Johnson thinks it is important for employers to provide frequent or longer bathroom breaks for pregnant employees. She also thinks businesses should provide an area for expressing breast milk. Both accommodations are in the Pregnant Workers Fairness Act. Other accommodations in the bill include providing seating, lighter duty, assistance with manual labor and temporary transfer to less strenuous or less hazardous positions, if needed.
Christopher J. Crowley, the executive vice president and treasurer of Worcester-based Polar Beverages, said work at their plant is mostly automated but inevitably involves heavy lifting, with cases of soda weighing between 22 and 40 pounds.
“When you’ve got a pregnant woman working for you, you won’t have her hurling cases around,” he said. “When someone’s pregnant and working 10 or 12 hours a day, take a break. Go sit down.”
Polar doesn’t have a company policy when it comes to accommodations for pregnant women, he said.
“You just have to use common sense and common decency,” he said. “I haven’t had a scenario when I’ve had to say no.”
He acknowledged that a large employer like Polar may find it easier to accommodate pregnant workers than smaller companies.
“We have many more options,” he said.
Rep. David M. Rogers, D-Cambridge, the lead sponsor of the House bill, said the Commonwealth owed everyone an equal opportunity to be successful.
“There was evidence brought to me that pregnant women in the Commonwealth were experiencing what is essentially discrimination,” he said. “It’s not good for women, but it’s not good for us as a society either.”

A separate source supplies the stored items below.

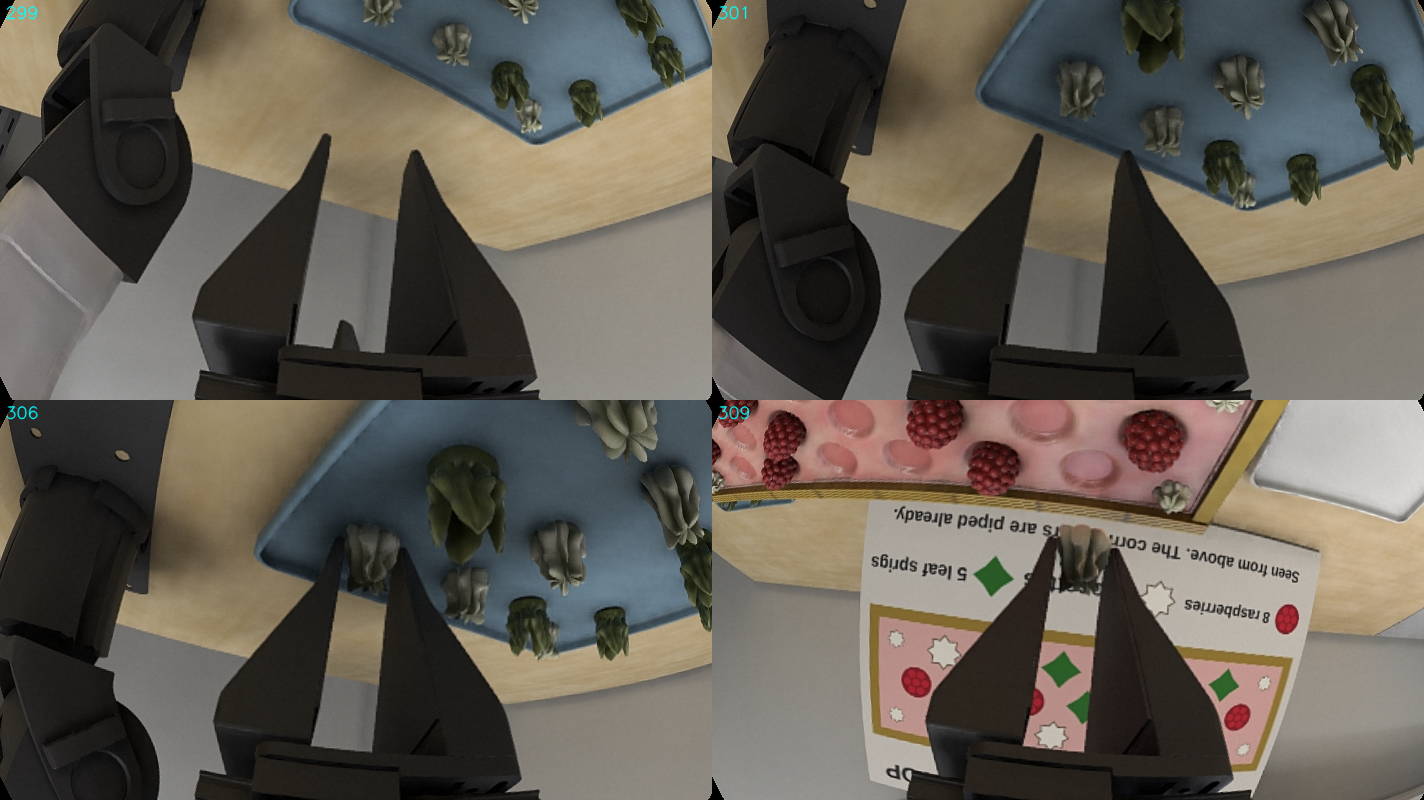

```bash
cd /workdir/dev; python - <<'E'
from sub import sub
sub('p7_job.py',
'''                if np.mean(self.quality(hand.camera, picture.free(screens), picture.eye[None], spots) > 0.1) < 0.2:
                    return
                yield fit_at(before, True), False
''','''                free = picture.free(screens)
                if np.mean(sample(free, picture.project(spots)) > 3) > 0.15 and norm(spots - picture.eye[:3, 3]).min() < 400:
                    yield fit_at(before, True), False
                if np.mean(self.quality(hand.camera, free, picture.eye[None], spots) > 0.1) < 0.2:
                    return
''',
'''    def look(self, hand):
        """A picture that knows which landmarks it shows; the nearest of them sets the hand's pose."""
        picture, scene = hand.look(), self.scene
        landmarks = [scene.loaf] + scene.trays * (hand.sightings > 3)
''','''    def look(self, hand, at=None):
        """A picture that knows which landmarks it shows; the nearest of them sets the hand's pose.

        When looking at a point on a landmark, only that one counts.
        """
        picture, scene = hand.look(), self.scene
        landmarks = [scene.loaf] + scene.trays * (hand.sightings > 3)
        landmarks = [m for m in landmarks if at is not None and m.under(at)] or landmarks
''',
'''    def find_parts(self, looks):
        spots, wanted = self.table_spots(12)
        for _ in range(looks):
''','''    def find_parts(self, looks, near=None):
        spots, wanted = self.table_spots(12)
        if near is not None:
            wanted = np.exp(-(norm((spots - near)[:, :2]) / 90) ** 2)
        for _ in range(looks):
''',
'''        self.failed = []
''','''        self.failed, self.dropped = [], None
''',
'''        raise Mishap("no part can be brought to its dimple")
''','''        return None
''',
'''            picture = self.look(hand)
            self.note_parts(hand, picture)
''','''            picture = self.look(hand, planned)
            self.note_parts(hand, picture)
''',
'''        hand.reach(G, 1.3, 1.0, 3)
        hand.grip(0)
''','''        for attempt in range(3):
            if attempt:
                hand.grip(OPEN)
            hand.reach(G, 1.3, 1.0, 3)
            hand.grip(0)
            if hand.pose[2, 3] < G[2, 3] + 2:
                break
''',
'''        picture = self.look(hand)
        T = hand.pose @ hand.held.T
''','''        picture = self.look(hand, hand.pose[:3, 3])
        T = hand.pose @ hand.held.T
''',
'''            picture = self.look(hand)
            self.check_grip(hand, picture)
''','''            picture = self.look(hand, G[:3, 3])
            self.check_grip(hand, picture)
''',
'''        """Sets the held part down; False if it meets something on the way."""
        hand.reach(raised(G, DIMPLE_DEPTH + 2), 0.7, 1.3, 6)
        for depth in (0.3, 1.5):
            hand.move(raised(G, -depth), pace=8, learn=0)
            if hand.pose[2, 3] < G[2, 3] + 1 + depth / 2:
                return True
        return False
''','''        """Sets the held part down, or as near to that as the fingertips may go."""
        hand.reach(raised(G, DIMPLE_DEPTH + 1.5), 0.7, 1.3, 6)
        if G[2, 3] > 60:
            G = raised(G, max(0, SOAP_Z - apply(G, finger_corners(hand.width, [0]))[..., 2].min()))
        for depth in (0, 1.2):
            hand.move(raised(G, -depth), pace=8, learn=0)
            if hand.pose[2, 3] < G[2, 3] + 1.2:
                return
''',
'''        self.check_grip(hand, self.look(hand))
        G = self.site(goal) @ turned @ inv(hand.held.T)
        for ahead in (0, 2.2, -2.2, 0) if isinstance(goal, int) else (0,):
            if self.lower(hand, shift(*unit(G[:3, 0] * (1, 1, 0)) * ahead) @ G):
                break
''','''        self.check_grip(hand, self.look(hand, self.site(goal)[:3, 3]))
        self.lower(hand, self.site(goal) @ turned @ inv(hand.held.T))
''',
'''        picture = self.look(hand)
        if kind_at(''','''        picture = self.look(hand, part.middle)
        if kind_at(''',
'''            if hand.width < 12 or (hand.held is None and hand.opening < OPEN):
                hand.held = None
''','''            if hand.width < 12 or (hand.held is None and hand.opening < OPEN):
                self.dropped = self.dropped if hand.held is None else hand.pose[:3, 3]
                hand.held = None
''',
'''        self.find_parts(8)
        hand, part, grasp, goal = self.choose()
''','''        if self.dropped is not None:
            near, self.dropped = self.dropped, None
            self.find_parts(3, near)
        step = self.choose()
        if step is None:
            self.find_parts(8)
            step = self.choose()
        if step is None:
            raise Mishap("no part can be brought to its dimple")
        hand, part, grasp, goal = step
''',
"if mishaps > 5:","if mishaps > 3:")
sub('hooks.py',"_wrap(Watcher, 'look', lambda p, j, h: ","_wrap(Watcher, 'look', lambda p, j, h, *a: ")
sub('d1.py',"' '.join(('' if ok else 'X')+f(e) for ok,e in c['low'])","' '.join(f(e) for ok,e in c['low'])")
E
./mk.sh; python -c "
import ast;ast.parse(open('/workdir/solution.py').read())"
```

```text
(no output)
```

He said he was optimistic about the bill being passed this legislative session.
“This is the first one out of the gate that’s been endorsed by the Speaker of the House,” he said. Speaker Robert A. DeLeo has expressed support for the legislation and in early March said the House would take up the bill “as soon as possible.”
A similar bill ran into resistance last legislative session when the Associated Industries of Massachusetts took issue with it. MotherWoman then worked with AIM to develop the current draft, which AIM now supports.
Christopher P. Geehern, AIM’s executive vice president of marketing and communications, said AIM had never objected to the issue of pregnancy accommodations. The problem was last session’s bill itself.
“We’re pleased to support the bill this year,” he said.
O’Connell of MotherWoman said she was satisfied with what they came up with.
“Pregnant women are not asking for privilege,” said O’Connell. “We are just asking for a level playing field.”
Material from the State House News Service was used in this report.